When I am looking to change something in my life, I need to check if my will is engaged.
It’s all part of the Tower of Power.
I wish I was fit again is part of my desire to live a healthy, balanced life.
I’ve let my physical well-being slide. Sure I can still climb 3 flights of stairs without getting winded, but I’m not doing a lot of muscle building activities, or yoga, to achieve balance and harmony in my world. My Dharma is out of whack.
In my desire there is no power unless I move from the place of wanting or desire in the tower to the position of power in my WILL.
I WILL get fit is still not igniting my imagination though until I get specific.
I WILL go to yoga three times a week is close — but I still haven’t specified when. I haven’t checked my calendar and named the time.
Getting from Desire to Action is a conscious and physical move. It requires three very important aspects.
Attention. Clarity. Commitment.
I have thought about ‘getting fit’ for quite some time. One of the things I realized was I was using past-tense a lot when thinking about fitness. I used to run an hour a day. I used to train for the marathon. I used to have the time…
Time hasn’t changed its pace (even though some days it feels like it) and I am not really any more busy than I was in the past. In fact, in many ways, I’m less busy. My daughters are adults. They no longer live at home. The commitments I have are all around my life and what I spend my time on for me.
Where does the time go?
Fact is, it isn’t about time.
It’s about my lack of clarity and attention on my desire to ‘get fit’.

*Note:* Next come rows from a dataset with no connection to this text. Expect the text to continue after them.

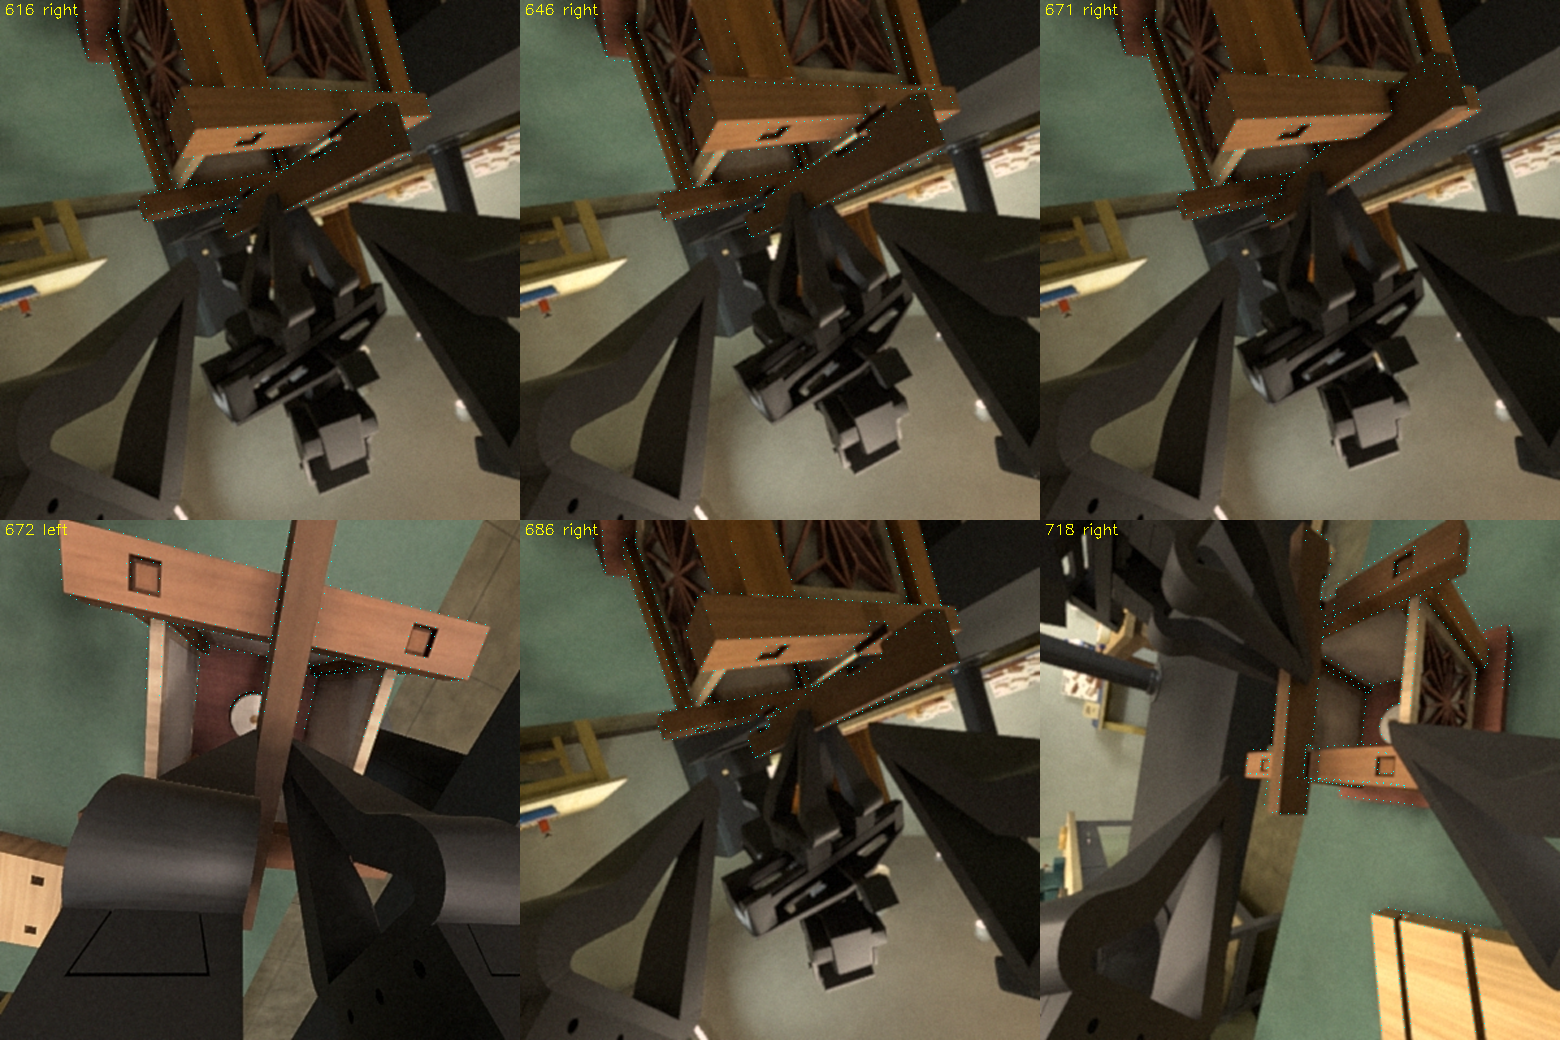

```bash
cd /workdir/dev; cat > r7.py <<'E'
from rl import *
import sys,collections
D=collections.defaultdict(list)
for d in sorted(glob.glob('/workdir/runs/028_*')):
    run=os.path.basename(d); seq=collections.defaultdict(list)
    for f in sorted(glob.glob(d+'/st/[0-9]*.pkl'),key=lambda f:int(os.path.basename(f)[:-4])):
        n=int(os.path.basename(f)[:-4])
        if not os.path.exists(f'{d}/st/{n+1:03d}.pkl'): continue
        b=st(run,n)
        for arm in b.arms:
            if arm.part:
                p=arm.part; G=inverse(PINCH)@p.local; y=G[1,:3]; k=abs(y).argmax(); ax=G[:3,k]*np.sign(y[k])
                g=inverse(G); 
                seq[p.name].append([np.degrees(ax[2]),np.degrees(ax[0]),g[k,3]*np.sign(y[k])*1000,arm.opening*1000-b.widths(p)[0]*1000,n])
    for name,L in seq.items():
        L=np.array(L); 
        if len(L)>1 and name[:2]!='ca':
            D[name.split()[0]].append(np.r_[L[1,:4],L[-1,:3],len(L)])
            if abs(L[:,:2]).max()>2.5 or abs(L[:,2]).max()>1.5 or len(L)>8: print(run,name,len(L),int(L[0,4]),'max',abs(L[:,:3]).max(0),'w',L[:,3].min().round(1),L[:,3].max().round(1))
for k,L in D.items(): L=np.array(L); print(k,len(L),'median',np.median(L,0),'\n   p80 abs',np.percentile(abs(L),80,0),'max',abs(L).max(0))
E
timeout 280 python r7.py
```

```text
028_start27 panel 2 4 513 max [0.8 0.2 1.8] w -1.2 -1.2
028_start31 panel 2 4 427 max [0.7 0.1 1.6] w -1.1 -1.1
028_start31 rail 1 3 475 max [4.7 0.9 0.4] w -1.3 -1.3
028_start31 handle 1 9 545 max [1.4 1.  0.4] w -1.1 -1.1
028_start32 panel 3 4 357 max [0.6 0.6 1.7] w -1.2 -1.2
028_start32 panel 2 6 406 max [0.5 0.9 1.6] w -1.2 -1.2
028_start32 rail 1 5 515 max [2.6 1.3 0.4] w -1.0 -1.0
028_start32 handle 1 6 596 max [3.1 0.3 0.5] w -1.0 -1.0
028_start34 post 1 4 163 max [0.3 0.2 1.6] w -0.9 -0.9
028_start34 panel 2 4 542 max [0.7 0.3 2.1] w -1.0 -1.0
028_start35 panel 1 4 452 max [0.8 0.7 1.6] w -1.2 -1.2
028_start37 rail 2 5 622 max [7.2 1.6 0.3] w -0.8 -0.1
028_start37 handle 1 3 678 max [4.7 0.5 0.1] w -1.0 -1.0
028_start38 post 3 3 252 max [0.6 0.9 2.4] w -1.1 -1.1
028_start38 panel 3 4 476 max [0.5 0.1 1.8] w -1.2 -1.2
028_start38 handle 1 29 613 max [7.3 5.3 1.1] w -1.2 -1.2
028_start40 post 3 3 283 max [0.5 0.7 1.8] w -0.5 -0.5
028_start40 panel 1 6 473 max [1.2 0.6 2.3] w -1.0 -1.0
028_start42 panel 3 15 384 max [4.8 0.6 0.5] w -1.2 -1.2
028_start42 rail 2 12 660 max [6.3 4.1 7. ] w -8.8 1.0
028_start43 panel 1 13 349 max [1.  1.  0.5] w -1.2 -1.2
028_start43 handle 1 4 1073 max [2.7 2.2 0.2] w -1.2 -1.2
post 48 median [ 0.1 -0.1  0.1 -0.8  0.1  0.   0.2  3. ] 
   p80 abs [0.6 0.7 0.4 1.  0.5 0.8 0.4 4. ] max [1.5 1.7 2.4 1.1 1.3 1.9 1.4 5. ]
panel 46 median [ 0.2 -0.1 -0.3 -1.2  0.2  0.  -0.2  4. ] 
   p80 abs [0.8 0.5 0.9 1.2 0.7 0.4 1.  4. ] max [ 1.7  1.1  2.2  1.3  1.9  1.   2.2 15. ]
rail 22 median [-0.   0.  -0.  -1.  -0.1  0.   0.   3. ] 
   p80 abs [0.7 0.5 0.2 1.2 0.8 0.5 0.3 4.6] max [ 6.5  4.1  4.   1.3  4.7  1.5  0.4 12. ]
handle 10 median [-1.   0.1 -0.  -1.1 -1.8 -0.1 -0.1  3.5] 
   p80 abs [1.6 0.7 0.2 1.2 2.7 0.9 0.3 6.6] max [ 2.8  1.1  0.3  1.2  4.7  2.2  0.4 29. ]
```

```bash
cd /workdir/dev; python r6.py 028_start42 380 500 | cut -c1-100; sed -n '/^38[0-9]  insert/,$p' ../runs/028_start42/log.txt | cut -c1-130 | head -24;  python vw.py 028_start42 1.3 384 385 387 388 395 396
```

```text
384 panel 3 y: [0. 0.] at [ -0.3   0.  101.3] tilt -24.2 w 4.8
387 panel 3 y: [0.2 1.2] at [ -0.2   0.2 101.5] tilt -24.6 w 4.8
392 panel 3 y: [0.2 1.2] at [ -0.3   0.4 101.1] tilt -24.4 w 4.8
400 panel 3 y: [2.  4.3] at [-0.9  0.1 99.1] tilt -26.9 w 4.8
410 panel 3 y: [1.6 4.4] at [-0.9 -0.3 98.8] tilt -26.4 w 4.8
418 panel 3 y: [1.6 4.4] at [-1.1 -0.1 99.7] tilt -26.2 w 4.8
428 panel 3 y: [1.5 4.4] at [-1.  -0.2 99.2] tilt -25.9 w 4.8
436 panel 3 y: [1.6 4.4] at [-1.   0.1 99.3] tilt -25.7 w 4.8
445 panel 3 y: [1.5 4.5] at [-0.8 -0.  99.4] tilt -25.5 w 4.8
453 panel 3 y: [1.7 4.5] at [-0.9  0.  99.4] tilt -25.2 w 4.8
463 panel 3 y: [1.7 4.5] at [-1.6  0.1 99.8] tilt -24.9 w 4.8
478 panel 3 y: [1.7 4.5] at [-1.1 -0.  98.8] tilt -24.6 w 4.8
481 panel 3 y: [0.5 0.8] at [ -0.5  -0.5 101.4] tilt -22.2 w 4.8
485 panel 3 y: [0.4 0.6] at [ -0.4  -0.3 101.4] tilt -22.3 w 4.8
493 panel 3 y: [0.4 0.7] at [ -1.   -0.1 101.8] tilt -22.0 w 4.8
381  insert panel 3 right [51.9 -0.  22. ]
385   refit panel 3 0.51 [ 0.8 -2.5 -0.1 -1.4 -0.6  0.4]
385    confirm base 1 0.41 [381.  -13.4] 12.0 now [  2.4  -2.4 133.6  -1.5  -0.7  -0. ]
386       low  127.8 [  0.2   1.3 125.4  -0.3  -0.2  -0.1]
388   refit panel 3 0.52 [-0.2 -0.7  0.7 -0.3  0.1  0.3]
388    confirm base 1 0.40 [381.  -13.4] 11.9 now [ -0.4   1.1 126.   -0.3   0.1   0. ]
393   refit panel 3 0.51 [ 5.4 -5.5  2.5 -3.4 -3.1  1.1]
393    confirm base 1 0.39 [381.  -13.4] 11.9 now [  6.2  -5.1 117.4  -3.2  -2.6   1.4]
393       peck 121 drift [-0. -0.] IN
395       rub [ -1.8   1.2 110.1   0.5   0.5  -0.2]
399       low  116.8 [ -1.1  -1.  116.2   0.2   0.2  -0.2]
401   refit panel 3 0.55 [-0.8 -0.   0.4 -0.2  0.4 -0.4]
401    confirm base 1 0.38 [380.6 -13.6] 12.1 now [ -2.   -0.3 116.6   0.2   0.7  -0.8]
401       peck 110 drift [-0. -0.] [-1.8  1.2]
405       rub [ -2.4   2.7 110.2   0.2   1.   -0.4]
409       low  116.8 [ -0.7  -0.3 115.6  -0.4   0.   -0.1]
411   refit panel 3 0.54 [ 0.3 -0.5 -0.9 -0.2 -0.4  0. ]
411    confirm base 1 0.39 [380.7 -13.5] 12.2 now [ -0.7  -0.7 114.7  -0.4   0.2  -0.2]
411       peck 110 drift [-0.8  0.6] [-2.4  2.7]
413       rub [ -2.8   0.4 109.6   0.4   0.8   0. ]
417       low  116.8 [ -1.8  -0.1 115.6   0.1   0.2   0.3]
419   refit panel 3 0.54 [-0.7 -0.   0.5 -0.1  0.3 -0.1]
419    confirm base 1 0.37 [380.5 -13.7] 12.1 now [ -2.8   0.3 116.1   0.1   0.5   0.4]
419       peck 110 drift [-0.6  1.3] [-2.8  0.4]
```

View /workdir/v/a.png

If I isolate time, I see that my evenings are often wasted on watching television. I get home from work, I tell myself I’m tired, I need to veg out for a bit and will sit down with C.C. to watch a show. One show turns to two and suddenly I discover the entire evening is gone.
Problem is… watching television makes me more tired than when I started. It drains my creativity. It stunts my imagination and sucks my energy right out of me.
I’m clear on that. I know it. Yet, I’m still doing it.
Along with the clarity, I need to put my attention on what I want — big picture.
Big Picture I want to feel healthy, fit and strong.
To get from the little to the big, I need to bring my WILL to bear.
I need to make a plan.
OK. Get that. What’s my plan?
For me, many a goal has been lost because I’ve thought I should be able to attain it with one giant leap. In the clarity of that thought, I see what I need to do. Baby steps. Begin with small acts of wellness that when added together will become one big thing.
Do I want to run another marathon? A 10 kilometre race? Or, is it that I want to be able to feel the benefits of walking outside for an hour every evening?
What is my ‘win’? What do I want?
I want to feel healthy, fit, ALIVE!
I want my body to be strong, flexible, active.
Time to engage my WILL.
Time to pay attention to what I want more of in my life, get clear and get committed to making it happen.
Go to Yoga (or do a Yoga video) 2x a week for the next 4 weeks. Up it to a minimum of 3x a week for the next 4 and then 3+ after that.
Wait….. what time? When? Be clear. Every Saturday morning to begin. Every Tuesday evening after work. (I am allowed to add on sessions. I will not subtract.)
Walk half an hour a day, minimum, outside, every day — even if Ellie can’t come. (Ellie the wonder pooch is no longer able to go for ‘walks’. She can toddle along but maximum is 10 minutes. She’s on new medication but it is not really making a difference to her back leg. She’s torn the ACL and surgery is not a possibility given her age and anxiety around anything strange and new and unusual — and surgery is all of those!) This is easy to do at lunch time when I’m downtown. My office is just a couple of blocks from the river. (Note to self: take a pair of running shoes to the office and keep them there.)
STOP watching TV every night. I don’t like it. Never have. But I’m doing it. It’s my lazy response to staying out of the zone of WILL.
What about you? Where are you not bringing your WILL to bear to get what you want in your life? Where are you lacking in Attention. Clarity. Commitment.